To bring down prices we need to increase supply.  To bring down emissions we need to increase clean supply. And we all agree it needs to be reliable.

Are we not at the point where policy could simply regulate the delivery of more clean, reliable supply, rather than spending too much more time in the acronym labyrinth of NEGs, CETs and EISes and their impossible politics?

We could strip the subsidy out of a model like the RET, a mandated renewable energy supply obligation. We could add in an obligation for storage as well.

Or we could go further and begin to address the broader and fundamental failure of trying to deliver an essential public good through profit maximisation in the private sector. We could avoid all the difficulty of the constant quest to get the incentives big enough and the regulation tight enough and just build a truck load of renewable energy and storage.

And possibly concurrently return solid engineering and national planning to the centre of electricity policy, rather than investment metrics.  

We have a climate emergency and have to act. Government’s didn’t respond to WWII by arguing with the maddies of the left and right on the fourth, fifth and sixth best ways to get the private sector to respond to the problem. It might be time for our governments to do the same and regulate delivery of supply and while we’re at it, adopt the lesson of nation building - through public renewable energy construction - of the Snowy Mountains scheme and get on with building renewable energy and storage at scale by the public, for the public.

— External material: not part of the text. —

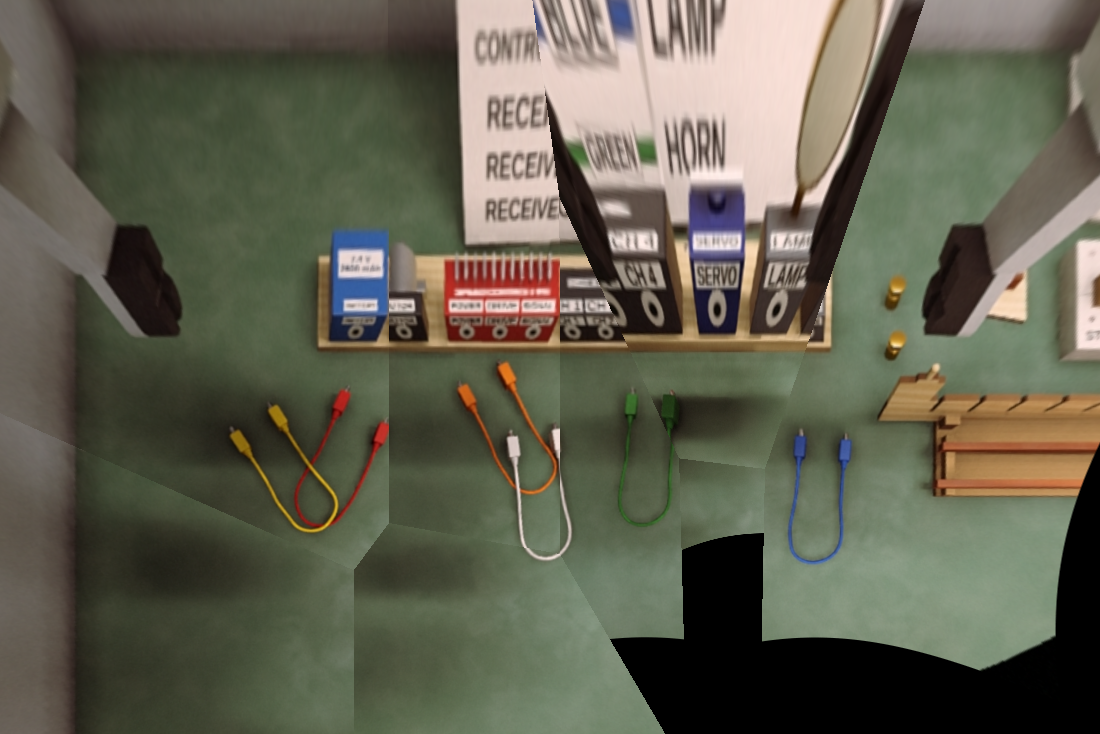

Climate change is registering across the country as a major concern to voters. It’s heading up the issues rankings as fires rage in winter and hurricanes thrash the Philippines. Australian politics is faced with the need to respond to a genuine, society-threatening existential threat combined with an old fashioned bread and butter cost of living issue. It is explosive stuff. Labor is committed to the task. However it might be time to break from the failed policy orthodoxy and canvass some imaginative solutions.